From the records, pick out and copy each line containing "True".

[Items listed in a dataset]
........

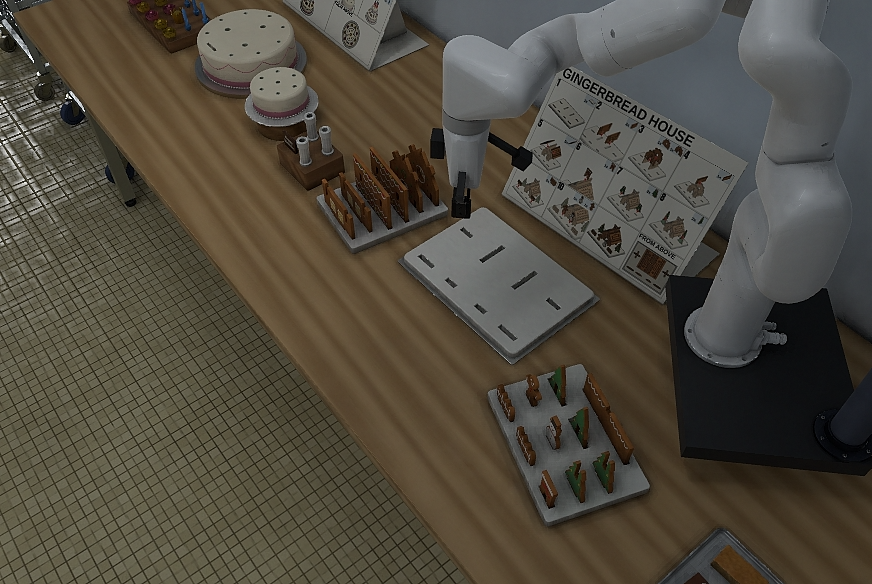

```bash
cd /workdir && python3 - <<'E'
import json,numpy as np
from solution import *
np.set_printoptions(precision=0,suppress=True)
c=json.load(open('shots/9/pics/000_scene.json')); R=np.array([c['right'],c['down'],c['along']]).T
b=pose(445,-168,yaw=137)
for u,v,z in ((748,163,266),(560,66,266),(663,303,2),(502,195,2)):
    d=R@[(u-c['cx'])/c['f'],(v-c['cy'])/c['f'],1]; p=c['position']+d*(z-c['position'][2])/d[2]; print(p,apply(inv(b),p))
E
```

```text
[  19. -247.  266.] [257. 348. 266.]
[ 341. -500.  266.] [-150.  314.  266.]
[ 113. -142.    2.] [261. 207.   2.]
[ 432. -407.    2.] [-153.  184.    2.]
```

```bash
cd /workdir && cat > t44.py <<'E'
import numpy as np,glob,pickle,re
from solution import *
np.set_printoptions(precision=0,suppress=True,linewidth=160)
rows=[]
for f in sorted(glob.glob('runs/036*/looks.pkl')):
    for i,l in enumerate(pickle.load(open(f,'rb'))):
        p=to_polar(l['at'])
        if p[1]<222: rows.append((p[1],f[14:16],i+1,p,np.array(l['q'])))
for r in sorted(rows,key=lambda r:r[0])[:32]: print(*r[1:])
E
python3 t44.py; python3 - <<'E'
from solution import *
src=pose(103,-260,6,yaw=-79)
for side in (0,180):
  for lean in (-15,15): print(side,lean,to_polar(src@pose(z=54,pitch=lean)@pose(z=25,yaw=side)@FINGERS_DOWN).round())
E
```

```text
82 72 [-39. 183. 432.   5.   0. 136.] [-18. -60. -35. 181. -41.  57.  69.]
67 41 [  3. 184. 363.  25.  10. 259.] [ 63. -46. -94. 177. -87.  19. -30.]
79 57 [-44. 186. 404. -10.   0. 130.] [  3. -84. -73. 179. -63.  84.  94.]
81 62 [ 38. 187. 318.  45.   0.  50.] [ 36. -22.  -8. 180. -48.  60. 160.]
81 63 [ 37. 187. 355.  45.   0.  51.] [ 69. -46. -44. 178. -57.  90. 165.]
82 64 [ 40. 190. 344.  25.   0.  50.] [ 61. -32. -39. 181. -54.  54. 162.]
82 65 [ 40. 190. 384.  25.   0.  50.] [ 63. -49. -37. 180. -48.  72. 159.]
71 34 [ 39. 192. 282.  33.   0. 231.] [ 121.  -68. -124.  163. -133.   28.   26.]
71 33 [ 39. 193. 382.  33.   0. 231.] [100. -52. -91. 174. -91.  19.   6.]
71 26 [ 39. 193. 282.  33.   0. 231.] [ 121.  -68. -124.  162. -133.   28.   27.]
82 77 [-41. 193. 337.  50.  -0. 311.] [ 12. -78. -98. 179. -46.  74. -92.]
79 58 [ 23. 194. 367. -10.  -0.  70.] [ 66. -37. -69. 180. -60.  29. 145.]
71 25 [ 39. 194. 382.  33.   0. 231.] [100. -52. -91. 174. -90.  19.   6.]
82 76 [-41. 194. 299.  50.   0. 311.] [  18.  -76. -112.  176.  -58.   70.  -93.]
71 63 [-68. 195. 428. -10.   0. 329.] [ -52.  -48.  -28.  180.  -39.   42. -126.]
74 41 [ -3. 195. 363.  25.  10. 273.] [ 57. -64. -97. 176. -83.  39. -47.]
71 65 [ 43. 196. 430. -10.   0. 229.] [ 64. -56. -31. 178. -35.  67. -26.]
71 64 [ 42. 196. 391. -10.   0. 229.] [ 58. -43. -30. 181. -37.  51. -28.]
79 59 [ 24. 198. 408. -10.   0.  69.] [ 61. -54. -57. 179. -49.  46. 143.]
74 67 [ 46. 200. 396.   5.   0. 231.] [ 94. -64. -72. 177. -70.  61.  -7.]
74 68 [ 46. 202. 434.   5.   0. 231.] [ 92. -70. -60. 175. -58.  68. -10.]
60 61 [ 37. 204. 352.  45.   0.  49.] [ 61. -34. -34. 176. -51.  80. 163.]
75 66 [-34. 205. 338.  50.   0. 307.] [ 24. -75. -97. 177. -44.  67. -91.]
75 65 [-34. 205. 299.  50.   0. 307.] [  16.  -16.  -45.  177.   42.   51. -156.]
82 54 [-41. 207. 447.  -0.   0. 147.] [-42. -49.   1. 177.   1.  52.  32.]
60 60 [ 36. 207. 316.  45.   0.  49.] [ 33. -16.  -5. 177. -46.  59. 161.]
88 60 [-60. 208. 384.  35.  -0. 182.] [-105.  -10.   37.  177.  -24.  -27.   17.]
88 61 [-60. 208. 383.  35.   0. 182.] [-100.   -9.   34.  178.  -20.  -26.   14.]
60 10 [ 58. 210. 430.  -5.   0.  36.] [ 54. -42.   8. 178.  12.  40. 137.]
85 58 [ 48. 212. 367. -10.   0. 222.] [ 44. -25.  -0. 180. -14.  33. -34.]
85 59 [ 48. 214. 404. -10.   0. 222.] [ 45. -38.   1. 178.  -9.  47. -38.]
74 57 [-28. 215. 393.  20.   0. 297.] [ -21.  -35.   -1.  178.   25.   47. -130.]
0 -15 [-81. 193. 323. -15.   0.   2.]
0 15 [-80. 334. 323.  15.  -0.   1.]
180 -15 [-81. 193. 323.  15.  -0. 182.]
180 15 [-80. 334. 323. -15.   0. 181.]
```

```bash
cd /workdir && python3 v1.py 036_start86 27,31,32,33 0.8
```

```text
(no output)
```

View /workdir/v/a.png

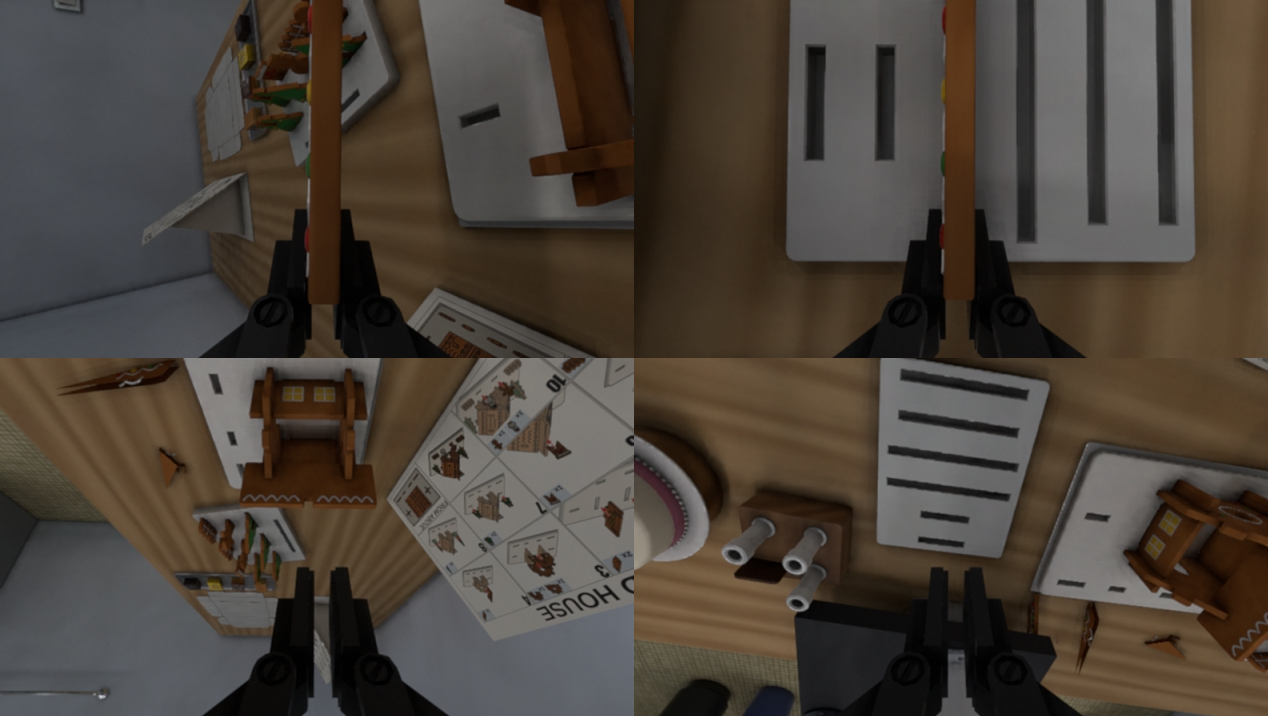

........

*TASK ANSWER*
np.set_printoptions(precision=0,suppress=True)
np.set_printoptions(precision=0,suppress=True,linewidth=160)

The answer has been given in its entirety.